Теперь я понимаю, как плохо дело. Эластичный чулок стащили с ноги вместо того, чтобы разрезать, а это значит, что наверняка драгоценная кожа содрана. Мать, скорее чтобы просто настоять на своем, начинает спорить:
— Я не могу в госпиталь. Там фотографы, репортеры…

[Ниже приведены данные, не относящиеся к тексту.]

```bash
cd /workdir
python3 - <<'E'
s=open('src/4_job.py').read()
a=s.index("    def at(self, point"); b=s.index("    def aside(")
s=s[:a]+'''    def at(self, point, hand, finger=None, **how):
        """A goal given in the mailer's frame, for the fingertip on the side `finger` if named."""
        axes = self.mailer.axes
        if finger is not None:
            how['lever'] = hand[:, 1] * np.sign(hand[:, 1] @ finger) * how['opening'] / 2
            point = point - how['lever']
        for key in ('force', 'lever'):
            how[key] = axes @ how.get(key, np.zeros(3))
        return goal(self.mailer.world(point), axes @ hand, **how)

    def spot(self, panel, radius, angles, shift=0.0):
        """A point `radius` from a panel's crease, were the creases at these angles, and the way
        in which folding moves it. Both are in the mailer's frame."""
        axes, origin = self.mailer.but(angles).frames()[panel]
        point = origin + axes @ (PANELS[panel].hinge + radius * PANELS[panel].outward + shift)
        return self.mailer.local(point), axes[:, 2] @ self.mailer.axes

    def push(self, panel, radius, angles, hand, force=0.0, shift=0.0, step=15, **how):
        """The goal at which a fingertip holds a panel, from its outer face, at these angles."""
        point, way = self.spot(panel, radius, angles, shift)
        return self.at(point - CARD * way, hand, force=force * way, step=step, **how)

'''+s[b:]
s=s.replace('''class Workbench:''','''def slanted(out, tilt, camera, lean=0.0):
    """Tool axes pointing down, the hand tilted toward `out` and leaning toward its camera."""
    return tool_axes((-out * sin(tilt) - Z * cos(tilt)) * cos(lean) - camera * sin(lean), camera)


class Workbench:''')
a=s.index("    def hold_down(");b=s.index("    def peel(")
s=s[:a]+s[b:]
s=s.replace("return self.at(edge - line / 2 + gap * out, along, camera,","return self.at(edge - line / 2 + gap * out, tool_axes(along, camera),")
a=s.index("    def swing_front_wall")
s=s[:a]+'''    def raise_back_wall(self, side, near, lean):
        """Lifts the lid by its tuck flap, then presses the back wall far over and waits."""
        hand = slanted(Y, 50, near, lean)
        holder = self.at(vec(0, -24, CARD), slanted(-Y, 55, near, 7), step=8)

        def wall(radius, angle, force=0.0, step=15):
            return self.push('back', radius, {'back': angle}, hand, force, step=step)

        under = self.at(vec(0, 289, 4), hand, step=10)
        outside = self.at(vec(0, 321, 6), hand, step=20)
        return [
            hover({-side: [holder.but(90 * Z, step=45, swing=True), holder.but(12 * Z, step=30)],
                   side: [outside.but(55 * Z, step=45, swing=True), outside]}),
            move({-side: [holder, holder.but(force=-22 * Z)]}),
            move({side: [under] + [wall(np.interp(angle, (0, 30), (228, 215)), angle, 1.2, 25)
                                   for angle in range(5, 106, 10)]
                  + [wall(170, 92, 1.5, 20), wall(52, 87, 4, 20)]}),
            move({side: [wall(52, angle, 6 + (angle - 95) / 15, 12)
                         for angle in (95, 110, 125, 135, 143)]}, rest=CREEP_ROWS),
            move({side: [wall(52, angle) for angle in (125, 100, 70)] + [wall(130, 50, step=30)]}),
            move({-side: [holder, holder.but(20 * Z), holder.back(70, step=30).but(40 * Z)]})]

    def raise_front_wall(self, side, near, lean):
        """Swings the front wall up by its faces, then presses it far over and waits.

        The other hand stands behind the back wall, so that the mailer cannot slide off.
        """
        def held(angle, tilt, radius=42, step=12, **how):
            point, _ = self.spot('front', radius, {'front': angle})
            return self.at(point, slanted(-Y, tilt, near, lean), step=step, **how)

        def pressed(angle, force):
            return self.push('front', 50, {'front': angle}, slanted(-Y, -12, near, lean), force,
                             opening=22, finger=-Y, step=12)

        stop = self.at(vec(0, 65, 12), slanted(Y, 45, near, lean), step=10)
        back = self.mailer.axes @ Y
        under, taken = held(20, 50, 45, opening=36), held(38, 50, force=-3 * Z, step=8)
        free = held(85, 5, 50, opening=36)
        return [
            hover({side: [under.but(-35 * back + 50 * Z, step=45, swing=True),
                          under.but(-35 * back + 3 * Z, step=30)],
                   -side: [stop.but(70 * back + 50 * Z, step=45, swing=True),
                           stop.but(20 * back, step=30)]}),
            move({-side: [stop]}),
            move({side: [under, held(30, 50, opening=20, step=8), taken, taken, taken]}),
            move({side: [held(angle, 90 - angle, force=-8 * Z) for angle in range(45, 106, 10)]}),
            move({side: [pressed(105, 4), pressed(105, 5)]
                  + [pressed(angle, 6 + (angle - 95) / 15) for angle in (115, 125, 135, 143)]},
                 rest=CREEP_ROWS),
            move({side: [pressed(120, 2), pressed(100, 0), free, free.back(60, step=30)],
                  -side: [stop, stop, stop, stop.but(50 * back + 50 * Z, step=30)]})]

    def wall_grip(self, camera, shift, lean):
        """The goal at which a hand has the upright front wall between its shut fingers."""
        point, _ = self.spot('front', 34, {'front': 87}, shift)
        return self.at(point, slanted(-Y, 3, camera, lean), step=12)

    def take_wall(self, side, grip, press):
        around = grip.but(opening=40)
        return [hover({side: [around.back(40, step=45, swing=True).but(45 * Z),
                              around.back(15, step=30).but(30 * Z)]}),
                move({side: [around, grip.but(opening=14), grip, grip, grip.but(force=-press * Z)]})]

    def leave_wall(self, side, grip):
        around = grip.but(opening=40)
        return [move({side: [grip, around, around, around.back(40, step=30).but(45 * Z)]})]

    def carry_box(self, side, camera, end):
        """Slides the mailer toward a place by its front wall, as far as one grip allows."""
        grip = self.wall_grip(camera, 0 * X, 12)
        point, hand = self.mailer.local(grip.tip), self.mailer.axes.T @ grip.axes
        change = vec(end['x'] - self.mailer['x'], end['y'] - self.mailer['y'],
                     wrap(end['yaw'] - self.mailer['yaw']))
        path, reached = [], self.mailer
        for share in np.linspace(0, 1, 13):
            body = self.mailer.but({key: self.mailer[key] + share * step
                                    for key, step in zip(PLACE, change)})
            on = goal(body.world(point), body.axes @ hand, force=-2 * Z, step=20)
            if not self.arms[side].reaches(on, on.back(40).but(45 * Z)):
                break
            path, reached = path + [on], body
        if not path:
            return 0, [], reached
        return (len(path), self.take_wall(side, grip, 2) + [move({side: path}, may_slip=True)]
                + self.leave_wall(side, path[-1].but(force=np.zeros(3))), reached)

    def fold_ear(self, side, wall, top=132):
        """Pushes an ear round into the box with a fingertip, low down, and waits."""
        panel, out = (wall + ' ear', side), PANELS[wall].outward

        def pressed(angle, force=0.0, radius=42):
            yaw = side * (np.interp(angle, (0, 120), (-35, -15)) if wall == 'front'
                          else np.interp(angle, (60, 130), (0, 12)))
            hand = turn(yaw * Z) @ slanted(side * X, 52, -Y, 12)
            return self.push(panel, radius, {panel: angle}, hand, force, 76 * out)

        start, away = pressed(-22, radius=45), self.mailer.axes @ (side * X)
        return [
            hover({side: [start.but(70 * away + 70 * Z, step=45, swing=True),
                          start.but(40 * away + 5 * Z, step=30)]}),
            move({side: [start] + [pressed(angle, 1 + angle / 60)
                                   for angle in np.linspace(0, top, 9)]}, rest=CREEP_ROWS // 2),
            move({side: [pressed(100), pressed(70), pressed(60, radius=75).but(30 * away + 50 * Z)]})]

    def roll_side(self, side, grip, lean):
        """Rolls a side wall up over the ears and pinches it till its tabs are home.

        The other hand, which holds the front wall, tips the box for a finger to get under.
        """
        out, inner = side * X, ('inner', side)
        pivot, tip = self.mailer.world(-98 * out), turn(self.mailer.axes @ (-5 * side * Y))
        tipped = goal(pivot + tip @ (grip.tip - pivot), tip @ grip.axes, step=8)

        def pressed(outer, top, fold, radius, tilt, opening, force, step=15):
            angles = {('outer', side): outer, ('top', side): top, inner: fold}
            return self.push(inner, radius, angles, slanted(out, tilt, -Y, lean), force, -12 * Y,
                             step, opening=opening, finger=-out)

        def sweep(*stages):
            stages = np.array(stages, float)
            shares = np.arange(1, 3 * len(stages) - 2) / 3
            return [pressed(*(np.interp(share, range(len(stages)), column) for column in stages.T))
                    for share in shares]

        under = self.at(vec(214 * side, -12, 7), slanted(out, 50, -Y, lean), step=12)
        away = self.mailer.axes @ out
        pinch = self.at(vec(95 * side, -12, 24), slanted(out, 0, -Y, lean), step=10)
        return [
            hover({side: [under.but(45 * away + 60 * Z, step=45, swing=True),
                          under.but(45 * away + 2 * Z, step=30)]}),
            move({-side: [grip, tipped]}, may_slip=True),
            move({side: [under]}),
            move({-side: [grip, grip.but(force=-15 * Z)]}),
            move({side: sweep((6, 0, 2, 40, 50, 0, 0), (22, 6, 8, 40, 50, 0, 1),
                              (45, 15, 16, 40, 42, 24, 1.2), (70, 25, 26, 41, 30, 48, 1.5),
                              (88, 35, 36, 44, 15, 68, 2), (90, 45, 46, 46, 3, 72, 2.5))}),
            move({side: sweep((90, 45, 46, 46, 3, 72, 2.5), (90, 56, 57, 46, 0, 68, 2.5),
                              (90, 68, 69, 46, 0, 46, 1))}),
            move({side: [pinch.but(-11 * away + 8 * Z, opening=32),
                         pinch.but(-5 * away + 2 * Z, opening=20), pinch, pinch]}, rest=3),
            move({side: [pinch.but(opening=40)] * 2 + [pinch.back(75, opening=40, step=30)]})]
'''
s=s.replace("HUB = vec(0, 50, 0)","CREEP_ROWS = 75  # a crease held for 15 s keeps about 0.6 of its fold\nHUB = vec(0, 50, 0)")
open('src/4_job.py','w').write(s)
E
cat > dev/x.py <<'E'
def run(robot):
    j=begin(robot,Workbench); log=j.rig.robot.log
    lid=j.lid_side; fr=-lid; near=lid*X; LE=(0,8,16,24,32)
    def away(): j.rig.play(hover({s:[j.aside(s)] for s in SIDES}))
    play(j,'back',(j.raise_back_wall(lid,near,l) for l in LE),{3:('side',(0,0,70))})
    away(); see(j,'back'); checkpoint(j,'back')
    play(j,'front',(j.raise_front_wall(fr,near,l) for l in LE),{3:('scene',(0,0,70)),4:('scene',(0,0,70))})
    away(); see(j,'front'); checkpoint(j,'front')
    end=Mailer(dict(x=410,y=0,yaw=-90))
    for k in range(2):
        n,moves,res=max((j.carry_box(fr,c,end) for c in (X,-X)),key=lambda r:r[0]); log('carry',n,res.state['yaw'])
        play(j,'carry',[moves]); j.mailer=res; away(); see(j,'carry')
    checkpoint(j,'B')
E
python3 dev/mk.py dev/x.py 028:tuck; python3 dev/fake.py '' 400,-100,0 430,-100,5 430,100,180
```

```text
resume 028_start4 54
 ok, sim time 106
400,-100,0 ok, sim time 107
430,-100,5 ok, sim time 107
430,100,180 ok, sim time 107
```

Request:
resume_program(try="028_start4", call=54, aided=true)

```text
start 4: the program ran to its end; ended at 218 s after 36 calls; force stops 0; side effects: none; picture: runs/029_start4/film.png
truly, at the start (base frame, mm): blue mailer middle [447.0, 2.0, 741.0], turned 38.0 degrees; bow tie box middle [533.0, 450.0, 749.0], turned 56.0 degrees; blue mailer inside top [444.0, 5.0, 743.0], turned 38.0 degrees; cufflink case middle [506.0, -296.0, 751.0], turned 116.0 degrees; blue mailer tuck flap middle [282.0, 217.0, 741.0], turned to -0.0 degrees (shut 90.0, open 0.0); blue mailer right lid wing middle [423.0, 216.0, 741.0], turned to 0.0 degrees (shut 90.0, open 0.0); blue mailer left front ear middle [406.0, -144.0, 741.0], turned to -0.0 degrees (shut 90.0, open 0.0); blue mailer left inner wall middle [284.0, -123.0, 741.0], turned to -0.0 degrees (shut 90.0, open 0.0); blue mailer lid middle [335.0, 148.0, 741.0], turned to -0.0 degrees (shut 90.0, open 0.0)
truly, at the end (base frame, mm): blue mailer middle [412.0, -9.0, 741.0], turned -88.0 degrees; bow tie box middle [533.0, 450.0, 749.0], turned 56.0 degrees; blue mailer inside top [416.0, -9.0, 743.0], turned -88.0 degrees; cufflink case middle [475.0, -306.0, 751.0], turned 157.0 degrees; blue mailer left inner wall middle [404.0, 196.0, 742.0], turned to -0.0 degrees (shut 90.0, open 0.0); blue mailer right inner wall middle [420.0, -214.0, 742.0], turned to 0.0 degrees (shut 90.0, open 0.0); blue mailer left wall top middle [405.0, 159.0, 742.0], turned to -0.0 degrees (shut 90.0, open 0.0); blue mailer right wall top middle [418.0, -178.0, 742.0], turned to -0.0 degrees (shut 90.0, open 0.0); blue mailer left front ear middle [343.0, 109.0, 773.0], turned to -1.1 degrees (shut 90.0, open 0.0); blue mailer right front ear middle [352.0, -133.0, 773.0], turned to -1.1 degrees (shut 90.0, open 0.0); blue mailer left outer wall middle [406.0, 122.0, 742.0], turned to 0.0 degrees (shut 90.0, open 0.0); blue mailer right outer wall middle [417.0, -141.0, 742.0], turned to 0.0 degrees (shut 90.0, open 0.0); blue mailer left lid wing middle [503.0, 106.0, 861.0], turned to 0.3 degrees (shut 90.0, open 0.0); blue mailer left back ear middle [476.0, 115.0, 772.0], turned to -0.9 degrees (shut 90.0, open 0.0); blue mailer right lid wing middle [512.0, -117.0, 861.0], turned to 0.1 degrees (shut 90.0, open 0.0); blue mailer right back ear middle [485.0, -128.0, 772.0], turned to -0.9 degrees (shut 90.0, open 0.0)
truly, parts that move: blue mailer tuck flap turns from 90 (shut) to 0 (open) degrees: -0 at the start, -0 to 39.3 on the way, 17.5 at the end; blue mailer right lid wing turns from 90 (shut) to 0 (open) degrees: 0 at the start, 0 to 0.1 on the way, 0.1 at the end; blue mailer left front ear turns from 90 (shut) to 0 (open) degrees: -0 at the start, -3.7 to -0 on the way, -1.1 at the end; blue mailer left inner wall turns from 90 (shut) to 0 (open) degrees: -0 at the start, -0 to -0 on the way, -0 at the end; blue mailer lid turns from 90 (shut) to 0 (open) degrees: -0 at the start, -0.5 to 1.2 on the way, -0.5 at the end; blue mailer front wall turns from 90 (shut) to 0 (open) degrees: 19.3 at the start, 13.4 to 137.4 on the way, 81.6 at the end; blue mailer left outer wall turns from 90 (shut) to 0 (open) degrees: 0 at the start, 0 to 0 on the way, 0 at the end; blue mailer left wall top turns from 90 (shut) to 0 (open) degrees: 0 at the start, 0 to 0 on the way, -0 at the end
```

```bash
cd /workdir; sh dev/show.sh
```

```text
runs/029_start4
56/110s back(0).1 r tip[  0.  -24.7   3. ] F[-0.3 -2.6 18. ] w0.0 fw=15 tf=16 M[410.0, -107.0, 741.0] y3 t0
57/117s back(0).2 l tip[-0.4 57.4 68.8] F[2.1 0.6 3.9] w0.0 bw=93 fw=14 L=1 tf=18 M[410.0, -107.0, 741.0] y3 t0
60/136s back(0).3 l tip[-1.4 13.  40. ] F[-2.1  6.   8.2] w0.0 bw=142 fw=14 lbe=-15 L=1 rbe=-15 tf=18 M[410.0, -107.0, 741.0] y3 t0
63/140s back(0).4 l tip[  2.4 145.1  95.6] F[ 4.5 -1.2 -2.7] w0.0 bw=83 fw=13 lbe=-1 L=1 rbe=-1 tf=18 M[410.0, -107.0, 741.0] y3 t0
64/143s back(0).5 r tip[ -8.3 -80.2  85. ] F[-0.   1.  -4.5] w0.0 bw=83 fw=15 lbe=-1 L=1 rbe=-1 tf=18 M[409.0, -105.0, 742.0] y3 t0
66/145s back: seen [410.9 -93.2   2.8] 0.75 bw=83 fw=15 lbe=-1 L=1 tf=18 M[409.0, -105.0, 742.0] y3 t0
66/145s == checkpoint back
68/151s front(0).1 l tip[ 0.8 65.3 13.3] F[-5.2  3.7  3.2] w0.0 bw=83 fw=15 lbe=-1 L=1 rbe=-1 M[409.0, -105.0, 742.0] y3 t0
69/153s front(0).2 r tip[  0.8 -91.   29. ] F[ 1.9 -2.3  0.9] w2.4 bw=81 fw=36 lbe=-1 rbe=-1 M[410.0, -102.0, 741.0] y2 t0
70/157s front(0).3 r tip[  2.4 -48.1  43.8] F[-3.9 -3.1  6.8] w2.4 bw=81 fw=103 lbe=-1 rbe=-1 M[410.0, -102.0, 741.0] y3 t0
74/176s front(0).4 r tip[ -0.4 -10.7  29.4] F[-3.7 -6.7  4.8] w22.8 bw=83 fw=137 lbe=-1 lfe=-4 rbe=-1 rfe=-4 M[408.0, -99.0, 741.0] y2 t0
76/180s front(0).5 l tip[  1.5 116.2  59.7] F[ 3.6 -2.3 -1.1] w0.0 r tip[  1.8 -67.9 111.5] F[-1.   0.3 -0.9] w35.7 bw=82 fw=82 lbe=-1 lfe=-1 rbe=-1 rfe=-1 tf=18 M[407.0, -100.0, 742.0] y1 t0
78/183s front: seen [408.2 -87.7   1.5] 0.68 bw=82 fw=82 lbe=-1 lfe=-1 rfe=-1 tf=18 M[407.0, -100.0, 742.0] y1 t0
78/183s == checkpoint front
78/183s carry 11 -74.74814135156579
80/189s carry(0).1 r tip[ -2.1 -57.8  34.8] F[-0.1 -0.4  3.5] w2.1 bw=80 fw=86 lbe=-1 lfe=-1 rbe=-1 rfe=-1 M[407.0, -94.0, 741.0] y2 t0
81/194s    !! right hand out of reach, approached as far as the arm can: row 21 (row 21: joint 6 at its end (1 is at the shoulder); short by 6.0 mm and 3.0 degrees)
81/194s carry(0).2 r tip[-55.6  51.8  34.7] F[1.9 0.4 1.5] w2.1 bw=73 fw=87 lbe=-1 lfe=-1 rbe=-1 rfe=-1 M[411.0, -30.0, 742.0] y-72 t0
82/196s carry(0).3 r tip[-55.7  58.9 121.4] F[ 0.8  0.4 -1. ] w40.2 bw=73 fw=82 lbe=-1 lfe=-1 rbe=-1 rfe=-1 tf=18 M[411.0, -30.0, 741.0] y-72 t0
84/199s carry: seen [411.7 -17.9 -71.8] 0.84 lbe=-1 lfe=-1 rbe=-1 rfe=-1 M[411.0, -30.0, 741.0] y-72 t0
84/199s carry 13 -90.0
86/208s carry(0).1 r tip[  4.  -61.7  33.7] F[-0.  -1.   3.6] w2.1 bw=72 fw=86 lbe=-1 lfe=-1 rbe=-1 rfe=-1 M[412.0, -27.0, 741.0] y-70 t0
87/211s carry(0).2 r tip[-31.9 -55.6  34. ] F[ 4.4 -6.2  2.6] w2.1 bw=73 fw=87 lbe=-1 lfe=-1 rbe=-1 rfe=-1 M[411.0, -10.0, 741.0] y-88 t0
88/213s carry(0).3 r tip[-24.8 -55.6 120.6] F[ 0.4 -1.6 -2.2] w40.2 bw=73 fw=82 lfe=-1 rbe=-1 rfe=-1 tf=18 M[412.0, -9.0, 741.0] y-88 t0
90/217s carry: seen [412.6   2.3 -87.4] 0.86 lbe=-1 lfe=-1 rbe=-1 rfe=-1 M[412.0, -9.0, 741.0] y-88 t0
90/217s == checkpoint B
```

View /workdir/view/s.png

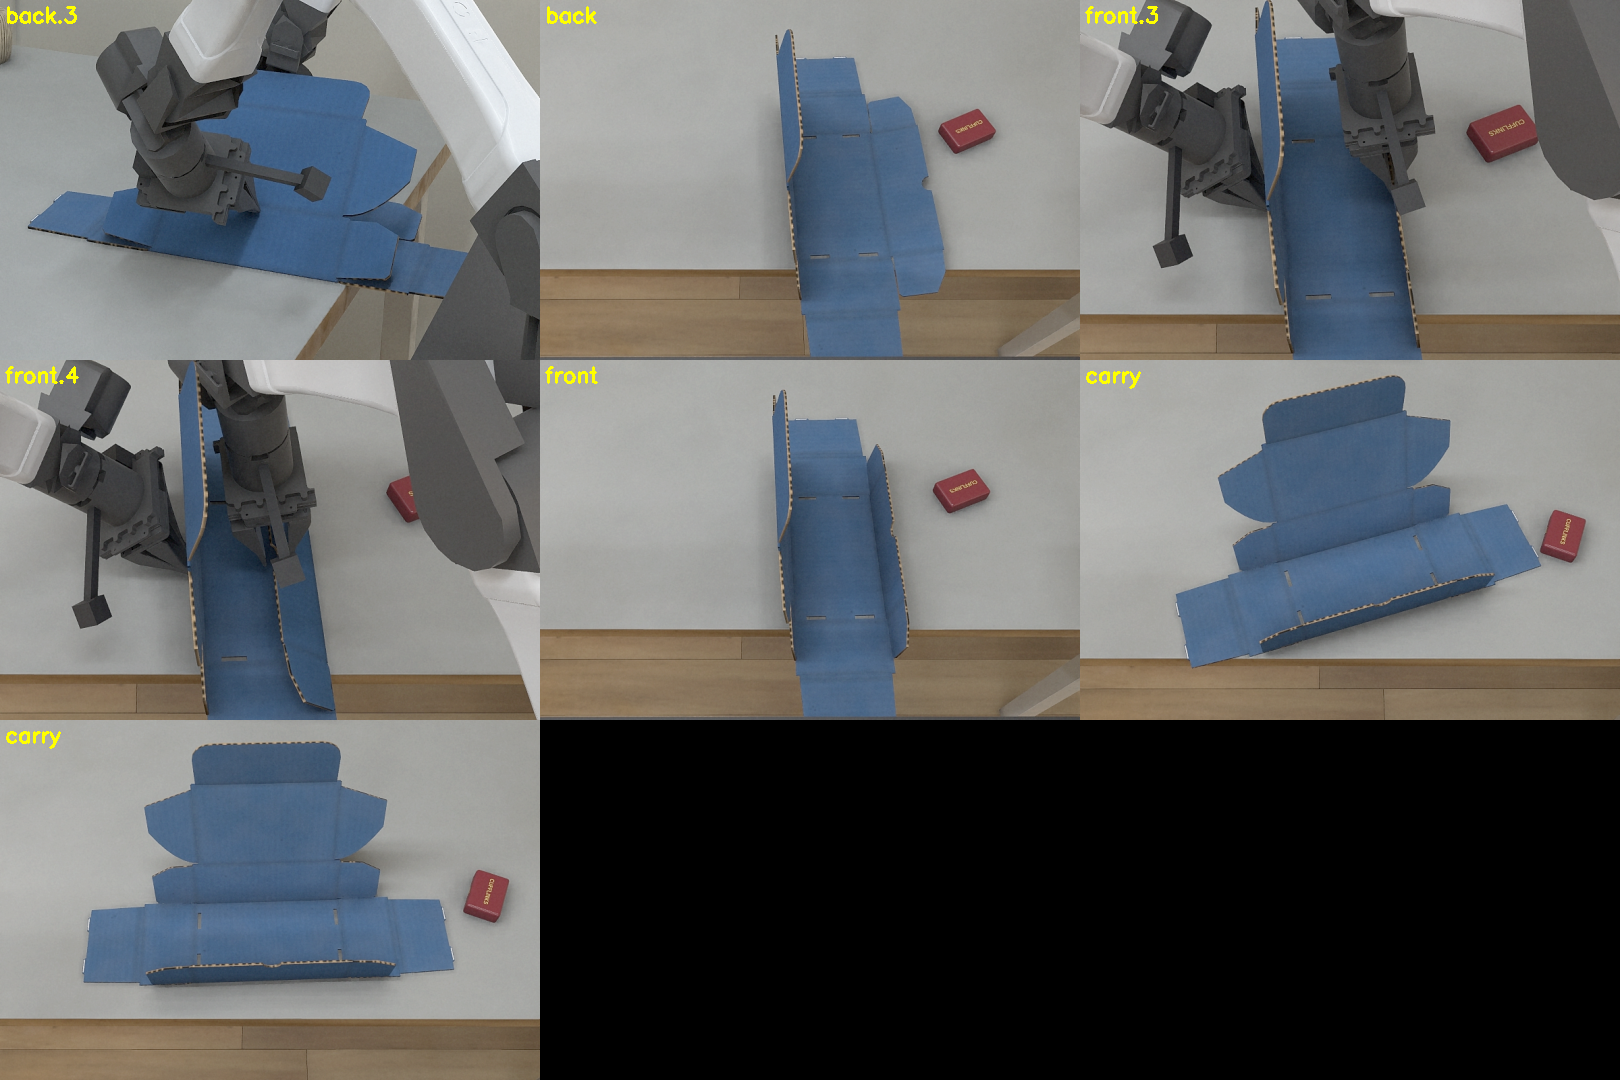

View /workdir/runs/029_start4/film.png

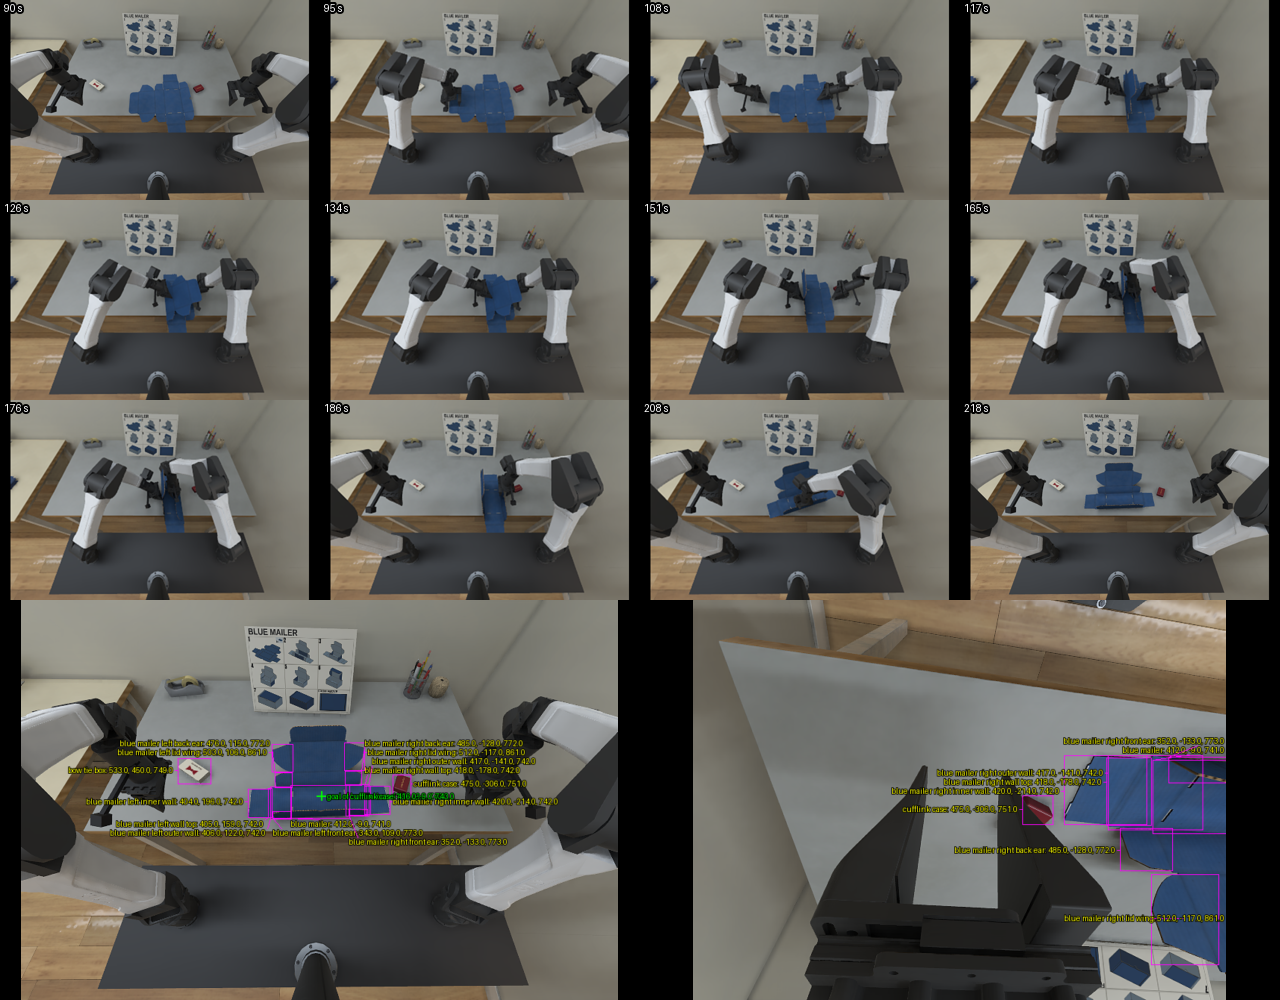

Я уже ищу номер телефона «Пан Ам».
— Мама, я вылетаю. Не хочешь в госпиталь — вызови хотя бы врача. Нельзя допустить заражения. Ты меня слышишь? Нужно промыть и перевязать рану, тебе должны дать лекарство. И еще ввести противостолбнячную сыворотку — пол в театре грязный. Позвони Тедди Кеннеди. Он найдет подходящего врача в Вашингтоне.
— Ты прилетаешь? Когда?
— Первый рейс из Лондона в десять утра. Попробую на него попасть. В Вашингтоне я буду… — я смотрю на часы: пять утра, — сегодня около шести вечера, по вашему времени. А сейчас возьми два кусочка сахара и положи под язык. Пускай тебя завернут в одеяло, чтобы было тепло, и отвезут в гостиницу. И не поднимай высоко ногу.
—
Я забронировала билет на первый утренний рейс. Поскольку Билла не было дома — он уехал по делам в Нью-Йорк, — я позвонила своему женатому сыну, который жил в Лондоне:
— Пит, прости, что так рано — мне нужна твоя помощь.
— Да, мам. Валяй!
— Она упала в Вашингтоне и открыла ногу.
— О Господи!
— Я должна лететь… вы с Сэнди сможете присмотреть за Полом и Дэвидом?
— Ну конечно! Мы прямо сейчас приедем, накормим их завтраком и отправим в школу. Не волнуйся, здесь все будет в порядке — поезжай!